The Court ruled that the NJ Compensation, Rating and Insurance Bureau (CRIB) established a protocol called an FTP transfer to cancel policies by insurance carriers that was not in compliance with the law. NJ CRIB, the rate setting agency in NJ for workers’ compensation premiums, has been under investigative attack and legislative review. Recent legislation increased the governance to include some non-insurance affiliated members.
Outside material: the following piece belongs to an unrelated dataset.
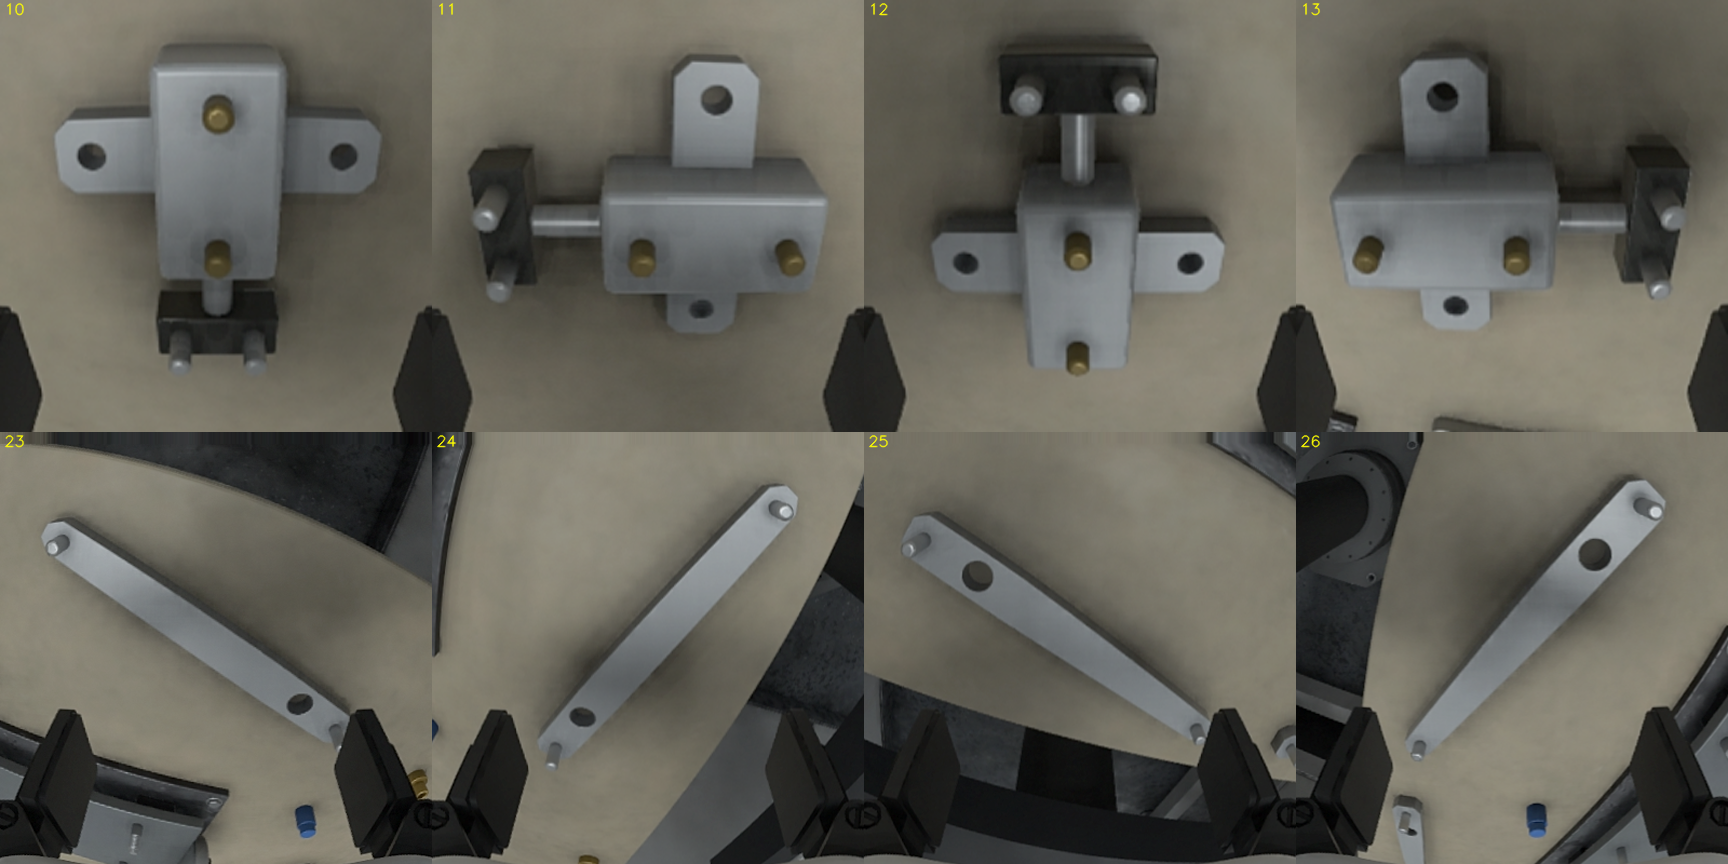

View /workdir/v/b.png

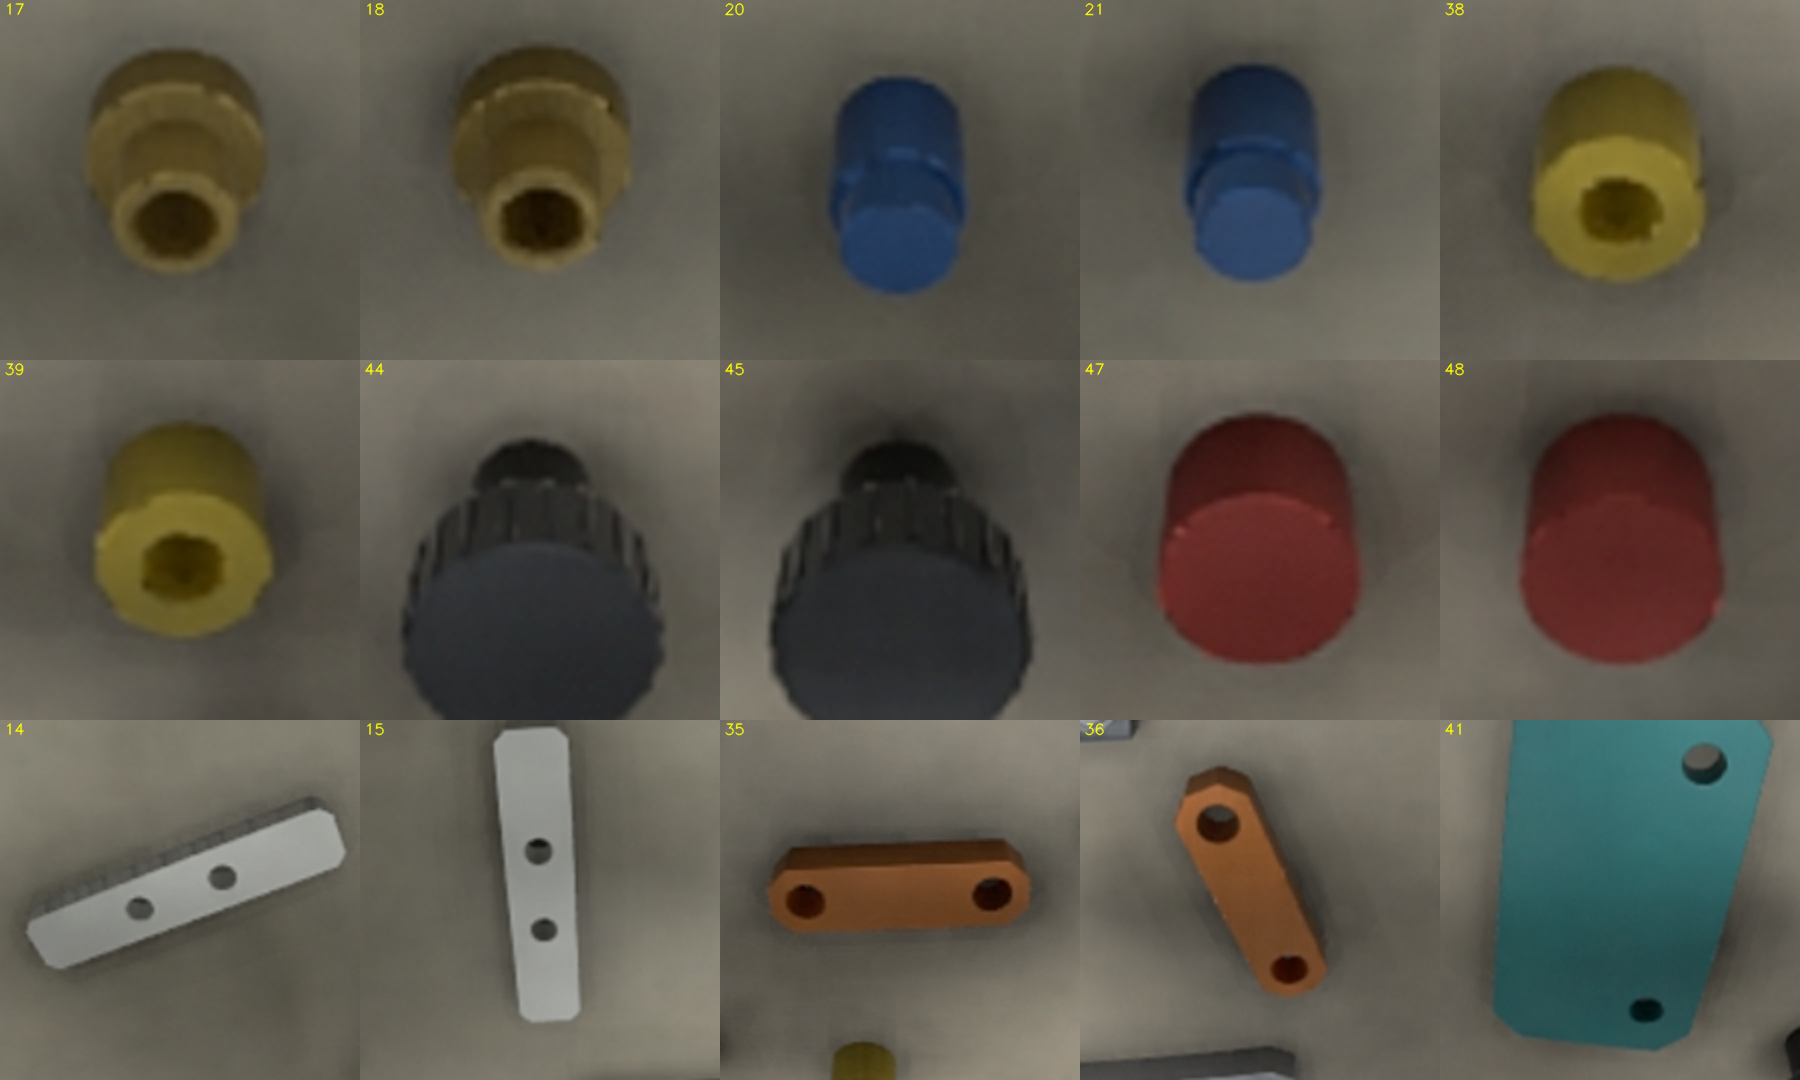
The NJ Supreme Court held, “…[that a] carrier does not satisfy N.J.S.A. 34:15-81 merely by transmitting electronic notice of cancellation of coverage to the Commissioner by way of the FTP. The statute clearly requires that to effectuate the cancellation, carrier also must file a statement certified by an employee that the required notice was provided to the insured.”

“In short, the Appellate Division correctly concluded that the use of the FTP system to transmit data about policy cancellations, without any accompanying certification, cannot be effective in light of the clear and unambiguous demands of N.J.S.A. 34:15-81(b).”

“… we have concluded that Sroczynski and any other party who previously raised the notice issue should be granted relief from the improper cancellations but that those cancellations that were never challenged should stand because the policyholders waived their right to do so.”

Walter Sroczynski v. John Milek (A-68/77-07) December 17, 2008

Tuesday, December 16, 2008

US Supreme Court to Review Manville Asbestos Bankruptcy Order

The US Supreme Court has decided to review a decision interpreting a 1986 Bankruptcy confirmation plan order. The order formed the basis of a settlement by Travelers Insurance Company to resolve claims against it for conspiracy in concealing information about the dangers of asbestos.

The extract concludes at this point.